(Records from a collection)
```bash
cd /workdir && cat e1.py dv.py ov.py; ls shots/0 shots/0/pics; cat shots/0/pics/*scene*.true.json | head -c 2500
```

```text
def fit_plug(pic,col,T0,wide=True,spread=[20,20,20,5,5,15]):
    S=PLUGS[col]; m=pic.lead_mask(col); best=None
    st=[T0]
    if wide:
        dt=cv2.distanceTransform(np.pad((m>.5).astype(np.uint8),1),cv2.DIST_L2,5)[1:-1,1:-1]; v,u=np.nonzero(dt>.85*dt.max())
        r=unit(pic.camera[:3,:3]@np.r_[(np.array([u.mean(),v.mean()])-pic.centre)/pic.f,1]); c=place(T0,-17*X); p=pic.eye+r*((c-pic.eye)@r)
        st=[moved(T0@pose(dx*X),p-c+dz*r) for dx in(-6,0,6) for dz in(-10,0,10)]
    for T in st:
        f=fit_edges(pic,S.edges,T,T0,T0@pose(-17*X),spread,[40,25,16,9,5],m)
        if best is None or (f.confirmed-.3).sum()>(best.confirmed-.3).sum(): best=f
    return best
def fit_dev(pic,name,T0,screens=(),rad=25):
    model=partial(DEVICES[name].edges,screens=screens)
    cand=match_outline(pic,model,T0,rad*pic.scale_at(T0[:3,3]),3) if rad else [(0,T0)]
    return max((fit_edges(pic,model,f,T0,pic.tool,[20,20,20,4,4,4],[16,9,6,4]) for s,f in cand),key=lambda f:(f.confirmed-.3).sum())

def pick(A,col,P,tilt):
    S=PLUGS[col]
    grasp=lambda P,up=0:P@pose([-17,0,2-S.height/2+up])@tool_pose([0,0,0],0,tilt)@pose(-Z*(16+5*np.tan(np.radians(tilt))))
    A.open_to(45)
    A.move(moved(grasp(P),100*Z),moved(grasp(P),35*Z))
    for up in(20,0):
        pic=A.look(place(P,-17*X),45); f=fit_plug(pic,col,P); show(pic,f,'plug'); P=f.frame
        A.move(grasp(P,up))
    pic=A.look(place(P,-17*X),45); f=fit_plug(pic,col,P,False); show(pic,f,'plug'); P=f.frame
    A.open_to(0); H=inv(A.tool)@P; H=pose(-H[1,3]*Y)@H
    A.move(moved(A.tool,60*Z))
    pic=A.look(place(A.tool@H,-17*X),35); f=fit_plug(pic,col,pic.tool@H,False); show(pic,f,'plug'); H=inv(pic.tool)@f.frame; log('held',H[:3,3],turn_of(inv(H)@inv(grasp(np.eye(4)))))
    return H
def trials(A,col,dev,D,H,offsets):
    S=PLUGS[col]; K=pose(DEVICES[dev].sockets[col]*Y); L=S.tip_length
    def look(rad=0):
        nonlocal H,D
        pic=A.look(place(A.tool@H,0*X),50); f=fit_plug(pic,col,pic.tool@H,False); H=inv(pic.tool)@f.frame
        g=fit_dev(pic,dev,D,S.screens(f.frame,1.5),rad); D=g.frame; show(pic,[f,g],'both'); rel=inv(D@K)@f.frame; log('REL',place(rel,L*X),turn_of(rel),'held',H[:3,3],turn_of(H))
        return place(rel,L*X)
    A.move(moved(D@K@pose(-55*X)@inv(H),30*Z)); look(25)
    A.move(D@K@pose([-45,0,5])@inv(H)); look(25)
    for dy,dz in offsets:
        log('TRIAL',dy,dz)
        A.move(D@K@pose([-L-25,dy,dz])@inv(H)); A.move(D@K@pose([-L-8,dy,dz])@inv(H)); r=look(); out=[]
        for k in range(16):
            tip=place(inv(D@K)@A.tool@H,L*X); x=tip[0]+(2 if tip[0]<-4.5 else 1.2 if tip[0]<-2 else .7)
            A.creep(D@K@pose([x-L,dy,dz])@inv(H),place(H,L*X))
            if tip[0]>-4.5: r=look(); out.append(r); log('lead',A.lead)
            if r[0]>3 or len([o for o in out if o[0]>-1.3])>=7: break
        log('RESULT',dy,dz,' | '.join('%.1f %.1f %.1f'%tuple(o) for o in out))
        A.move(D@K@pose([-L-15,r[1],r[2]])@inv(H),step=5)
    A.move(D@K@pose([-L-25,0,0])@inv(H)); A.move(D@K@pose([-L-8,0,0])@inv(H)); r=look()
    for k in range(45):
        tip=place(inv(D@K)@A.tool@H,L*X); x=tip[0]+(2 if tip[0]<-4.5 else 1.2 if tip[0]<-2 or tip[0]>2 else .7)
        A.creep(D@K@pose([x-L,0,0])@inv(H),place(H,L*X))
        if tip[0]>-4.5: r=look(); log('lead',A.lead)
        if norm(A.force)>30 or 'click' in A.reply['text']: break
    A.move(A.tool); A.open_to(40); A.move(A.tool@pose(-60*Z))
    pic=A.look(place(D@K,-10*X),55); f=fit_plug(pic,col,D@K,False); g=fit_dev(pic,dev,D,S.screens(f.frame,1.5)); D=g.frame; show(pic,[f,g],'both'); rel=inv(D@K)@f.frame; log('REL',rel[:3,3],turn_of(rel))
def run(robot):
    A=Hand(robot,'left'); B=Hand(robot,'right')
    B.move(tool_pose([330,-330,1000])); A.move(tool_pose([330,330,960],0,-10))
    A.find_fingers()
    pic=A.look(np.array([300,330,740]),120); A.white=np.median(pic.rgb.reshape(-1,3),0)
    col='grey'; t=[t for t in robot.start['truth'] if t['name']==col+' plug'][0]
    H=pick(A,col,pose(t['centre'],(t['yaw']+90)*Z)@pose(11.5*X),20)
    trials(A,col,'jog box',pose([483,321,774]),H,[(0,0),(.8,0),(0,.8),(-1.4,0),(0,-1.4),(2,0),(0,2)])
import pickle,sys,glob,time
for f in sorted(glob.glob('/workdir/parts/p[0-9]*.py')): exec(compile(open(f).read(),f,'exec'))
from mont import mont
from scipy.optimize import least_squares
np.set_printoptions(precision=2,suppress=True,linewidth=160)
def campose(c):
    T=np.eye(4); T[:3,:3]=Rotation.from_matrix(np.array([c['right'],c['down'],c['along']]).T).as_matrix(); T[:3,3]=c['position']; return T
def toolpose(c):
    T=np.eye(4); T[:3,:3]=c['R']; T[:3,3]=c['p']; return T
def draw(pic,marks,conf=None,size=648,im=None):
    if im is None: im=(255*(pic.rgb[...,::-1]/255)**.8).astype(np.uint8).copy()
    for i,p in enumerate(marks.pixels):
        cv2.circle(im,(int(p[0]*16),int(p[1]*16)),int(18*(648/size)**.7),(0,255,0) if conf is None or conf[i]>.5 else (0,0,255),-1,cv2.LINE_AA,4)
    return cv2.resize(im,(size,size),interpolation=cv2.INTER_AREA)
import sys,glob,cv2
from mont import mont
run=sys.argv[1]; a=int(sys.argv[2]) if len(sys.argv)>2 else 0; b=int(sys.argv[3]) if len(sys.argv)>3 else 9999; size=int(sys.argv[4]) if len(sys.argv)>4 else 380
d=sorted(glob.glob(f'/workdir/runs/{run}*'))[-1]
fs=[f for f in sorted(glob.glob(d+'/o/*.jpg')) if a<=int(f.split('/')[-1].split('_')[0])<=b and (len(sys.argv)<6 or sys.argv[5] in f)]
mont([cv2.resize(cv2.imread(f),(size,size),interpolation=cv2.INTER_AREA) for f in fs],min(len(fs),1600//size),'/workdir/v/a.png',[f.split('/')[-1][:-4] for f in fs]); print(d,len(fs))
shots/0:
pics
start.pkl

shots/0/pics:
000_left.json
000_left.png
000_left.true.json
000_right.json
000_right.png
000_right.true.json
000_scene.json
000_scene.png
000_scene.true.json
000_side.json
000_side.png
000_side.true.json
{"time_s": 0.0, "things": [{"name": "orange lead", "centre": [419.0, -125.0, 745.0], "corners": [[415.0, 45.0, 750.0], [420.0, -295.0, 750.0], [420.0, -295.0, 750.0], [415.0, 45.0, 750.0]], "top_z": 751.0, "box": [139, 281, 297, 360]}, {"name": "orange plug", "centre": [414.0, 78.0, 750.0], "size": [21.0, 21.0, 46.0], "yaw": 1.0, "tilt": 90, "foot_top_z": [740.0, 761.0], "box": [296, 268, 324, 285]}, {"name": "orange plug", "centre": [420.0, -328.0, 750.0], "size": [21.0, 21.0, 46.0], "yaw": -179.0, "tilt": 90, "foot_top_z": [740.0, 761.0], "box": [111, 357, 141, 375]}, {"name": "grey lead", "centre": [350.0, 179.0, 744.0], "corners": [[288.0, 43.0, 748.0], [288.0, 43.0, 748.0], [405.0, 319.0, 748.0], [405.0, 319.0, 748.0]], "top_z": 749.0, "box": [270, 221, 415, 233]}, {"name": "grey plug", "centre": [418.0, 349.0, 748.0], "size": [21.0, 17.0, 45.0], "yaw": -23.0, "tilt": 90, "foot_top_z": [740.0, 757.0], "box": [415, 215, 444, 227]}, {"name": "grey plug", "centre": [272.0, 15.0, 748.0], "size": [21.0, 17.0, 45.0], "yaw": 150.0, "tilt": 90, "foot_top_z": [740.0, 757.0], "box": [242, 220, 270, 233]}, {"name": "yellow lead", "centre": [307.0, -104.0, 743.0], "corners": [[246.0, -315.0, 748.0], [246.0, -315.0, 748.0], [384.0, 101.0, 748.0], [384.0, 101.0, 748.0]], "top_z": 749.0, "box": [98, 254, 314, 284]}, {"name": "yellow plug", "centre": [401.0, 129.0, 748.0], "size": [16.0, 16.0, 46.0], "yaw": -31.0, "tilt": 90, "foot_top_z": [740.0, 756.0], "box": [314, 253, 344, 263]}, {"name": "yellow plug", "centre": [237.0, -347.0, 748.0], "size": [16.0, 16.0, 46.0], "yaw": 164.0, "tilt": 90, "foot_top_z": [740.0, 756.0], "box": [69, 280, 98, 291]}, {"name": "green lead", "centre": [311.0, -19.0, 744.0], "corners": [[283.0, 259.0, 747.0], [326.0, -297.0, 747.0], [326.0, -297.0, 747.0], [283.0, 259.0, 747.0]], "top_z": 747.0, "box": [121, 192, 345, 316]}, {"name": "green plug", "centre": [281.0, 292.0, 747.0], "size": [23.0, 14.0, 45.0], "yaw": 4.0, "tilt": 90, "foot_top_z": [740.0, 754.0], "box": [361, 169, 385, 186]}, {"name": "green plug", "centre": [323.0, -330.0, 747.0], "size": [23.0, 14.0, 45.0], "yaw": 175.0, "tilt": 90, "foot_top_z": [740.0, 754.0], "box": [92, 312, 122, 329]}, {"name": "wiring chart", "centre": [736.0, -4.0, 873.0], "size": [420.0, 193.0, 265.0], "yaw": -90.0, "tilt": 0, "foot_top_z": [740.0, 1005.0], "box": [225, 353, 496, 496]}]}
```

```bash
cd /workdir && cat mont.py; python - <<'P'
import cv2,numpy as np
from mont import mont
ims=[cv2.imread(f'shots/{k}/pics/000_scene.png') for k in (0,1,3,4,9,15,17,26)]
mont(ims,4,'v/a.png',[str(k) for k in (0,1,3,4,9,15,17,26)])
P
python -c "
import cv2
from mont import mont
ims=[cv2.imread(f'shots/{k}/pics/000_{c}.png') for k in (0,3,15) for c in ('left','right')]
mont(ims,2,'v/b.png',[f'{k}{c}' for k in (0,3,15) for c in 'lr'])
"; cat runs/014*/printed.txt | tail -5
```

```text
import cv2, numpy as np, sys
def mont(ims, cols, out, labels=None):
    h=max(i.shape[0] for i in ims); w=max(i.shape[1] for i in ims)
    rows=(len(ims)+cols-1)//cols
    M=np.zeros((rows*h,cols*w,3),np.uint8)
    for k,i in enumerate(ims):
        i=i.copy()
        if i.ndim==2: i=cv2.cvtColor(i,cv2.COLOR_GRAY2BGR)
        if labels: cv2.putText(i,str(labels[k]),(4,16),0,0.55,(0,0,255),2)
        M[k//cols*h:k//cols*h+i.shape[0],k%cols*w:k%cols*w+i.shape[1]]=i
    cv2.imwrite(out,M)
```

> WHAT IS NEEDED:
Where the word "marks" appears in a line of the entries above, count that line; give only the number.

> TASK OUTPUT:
2